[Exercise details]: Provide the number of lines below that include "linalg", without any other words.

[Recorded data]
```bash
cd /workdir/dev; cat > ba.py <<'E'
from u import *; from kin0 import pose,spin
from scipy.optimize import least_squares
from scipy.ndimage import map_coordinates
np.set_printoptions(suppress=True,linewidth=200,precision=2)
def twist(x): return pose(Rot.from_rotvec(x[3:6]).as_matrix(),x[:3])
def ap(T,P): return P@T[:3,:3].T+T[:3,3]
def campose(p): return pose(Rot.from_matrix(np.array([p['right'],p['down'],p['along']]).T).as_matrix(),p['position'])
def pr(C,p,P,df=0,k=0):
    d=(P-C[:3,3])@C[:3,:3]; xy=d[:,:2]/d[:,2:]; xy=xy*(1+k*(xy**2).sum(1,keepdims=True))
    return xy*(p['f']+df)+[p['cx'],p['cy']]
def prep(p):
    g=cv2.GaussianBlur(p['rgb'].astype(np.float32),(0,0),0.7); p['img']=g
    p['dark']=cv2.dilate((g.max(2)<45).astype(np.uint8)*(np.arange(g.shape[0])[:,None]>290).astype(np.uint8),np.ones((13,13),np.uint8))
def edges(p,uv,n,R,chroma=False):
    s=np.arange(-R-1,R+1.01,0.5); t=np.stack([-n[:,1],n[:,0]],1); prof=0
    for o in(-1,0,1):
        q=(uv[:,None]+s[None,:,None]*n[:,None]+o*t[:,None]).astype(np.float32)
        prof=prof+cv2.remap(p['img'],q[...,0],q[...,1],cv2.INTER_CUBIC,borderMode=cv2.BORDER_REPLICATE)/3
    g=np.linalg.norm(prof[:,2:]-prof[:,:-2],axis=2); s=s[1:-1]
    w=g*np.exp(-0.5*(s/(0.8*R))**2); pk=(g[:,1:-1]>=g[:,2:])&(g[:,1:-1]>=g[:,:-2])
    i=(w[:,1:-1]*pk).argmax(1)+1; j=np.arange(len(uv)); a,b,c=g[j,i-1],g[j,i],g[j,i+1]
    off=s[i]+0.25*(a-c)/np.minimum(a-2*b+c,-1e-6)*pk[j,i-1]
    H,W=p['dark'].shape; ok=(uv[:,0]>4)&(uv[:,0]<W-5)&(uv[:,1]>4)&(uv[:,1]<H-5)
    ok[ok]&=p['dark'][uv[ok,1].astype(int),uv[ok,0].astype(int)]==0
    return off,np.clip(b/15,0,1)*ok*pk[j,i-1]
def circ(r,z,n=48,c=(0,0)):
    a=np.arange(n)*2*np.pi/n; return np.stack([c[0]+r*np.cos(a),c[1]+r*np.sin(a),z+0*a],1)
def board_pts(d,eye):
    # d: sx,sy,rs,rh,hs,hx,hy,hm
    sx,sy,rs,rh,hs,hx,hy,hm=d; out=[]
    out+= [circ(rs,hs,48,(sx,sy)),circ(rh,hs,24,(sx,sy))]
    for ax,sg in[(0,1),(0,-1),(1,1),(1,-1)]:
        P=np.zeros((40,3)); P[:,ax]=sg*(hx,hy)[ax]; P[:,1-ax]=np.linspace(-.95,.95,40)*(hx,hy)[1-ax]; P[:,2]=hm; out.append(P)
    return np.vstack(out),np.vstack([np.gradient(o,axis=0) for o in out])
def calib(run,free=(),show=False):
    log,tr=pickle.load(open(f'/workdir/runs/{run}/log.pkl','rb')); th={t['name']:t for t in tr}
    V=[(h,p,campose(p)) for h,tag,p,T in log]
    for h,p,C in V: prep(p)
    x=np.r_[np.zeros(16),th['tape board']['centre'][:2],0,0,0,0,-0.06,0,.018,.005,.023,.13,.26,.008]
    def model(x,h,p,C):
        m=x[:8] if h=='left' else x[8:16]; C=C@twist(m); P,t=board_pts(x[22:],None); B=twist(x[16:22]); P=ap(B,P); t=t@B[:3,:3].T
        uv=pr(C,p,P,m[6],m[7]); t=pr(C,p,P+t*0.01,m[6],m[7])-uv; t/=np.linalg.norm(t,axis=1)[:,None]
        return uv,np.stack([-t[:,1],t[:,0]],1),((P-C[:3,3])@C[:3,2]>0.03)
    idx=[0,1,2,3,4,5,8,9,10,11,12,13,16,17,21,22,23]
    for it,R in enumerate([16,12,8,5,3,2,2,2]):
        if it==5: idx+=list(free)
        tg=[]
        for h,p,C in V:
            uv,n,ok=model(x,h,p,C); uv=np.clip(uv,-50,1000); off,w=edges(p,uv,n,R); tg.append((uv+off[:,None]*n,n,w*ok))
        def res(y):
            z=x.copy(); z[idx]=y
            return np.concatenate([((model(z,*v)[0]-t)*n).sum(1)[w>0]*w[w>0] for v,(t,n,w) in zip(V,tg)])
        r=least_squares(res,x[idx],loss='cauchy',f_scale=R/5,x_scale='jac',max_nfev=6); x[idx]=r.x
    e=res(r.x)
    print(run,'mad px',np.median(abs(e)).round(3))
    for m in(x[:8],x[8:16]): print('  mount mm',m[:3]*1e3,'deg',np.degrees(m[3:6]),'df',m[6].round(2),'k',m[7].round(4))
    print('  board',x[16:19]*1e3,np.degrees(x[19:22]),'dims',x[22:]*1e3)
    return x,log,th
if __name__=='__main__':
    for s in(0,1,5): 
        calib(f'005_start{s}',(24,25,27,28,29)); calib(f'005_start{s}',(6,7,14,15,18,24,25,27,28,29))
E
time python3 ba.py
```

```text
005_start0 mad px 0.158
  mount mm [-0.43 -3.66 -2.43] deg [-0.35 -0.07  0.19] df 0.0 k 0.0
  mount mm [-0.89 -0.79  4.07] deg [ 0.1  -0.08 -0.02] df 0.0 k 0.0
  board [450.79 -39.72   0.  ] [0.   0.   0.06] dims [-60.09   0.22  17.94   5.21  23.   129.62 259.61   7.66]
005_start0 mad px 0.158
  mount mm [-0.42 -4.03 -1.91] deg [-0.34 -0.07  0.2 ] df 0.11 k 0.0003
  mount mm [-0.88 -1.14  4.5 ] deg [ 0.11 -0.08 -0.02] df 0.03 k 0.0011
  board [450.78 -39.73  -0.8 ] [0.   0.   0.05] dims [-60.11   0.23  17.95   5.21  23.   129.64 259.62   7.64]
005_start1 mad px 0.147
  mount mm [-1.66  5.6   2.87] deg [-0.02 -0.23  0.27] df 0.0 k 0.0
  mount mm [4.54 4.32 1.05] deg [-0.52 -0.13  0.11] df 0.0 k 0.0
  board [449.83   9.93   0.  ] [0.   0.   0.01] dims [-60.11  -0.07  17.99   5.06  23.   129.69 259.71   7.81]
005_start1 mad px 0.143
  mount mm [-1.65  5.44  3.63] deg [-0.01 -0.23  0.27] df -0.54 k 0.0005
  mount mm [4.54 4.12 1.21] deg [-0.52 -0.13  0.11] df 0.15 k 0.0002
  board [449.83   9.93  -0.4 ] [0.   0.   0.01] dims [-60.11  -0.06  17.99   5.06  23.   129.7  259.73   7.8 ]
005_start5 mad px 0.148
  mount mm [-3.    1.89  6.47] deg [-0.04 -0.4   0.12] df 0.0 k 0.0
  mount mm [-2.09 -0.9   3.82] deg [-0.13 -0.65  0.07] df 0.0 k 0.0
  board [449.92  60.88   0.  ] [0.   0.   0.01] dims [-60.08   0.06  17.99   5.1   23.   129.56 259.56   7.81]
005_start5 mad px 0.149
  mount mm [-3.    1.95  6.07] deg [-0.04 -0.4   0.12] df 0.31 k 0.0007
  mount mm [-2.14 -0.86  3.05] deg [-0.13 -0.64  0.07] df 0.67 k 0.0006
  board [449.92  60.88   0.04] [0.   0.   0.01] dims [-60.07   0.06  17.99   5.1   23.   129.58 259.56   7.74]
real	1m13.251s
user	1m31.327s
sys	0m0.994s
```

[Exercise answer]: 2